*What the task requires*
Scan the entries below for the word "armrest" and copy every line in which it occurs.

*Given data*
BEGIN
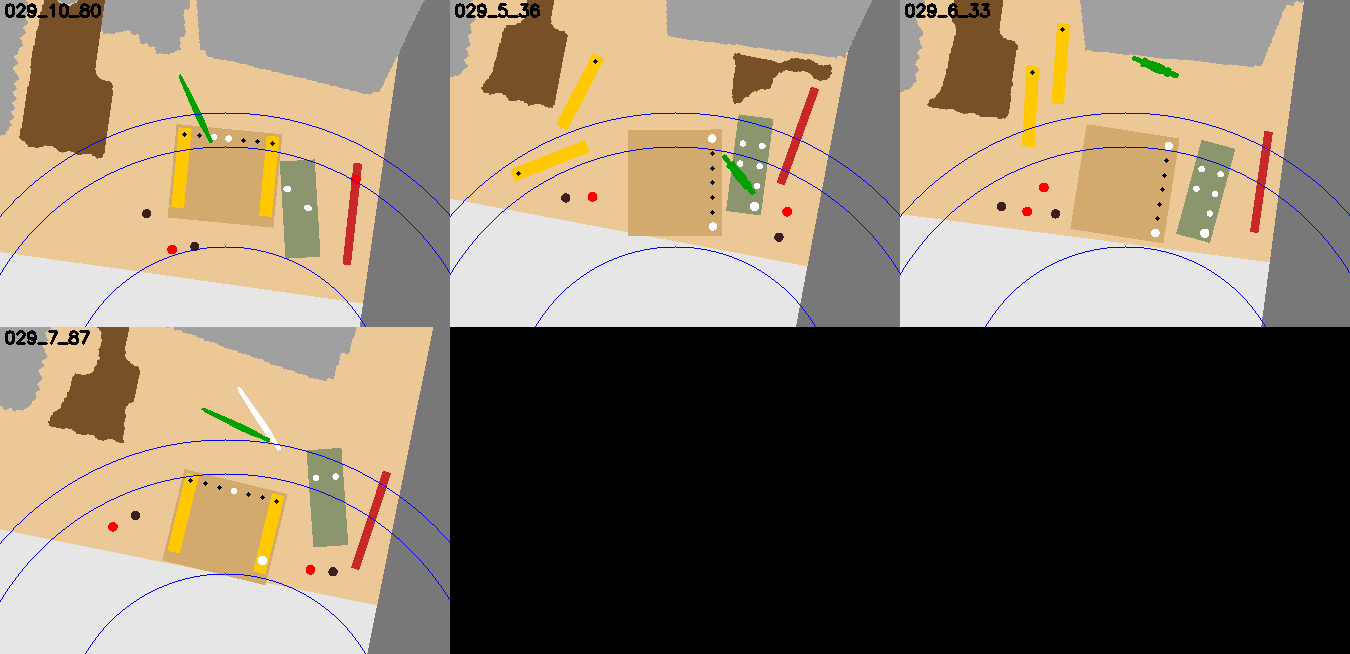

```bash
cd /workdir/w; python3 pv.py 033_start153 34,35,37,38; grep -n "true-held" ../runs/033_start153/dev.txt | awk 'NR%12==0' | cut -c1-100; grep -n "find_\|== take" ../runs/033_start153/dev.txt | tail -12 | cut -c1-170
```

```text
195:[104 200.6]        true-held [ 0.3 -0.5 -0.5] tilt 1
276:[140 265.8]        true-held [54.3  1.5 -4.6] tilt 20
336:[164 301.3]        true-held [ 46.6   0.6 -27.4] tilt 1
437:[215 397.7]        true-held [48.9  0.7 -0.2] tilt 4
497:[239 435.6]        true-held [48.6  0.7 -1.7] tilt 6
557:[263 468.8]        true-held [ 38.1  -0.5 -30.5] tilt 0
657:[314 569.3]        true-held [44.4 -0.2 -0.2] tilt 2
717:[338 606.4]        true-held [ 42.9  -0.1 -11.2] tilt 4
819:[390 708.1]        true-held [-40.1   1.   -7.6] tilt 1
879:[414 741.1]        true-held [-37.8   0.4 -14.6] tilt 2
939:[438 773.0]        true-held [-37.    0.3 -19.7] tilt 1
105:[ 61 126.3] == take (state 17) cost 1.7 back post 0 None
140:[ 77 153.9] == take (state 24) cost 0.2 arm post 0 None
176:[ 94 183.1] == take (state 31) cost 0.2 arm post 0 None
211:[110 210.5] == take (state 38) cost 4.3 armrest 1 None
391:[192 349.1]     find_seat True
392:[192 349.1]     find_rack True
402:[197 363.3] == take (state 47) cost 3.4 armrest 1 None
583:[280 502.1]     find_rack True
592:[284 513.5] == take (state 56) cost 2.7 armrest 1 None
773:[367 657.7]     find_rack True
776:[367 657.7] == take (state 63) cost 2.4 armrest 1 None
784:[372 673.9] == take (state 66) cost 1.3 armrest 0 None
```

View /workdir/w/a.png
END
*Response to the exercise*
211:[110 210.5] == take (state 38) cost 4.3 armrest 1 None
402:[197 363.3] == take (state 47) cost 3.4 armrest 1 None
592:[284 513.5] == take (state 56) cost 2.7 armrest 1 None
776:[367 657.7] == take (state 63) cost 2.4 armrest 1 None
784:[372 673.9] == take (state 66) cost 1.3 armrest 0 None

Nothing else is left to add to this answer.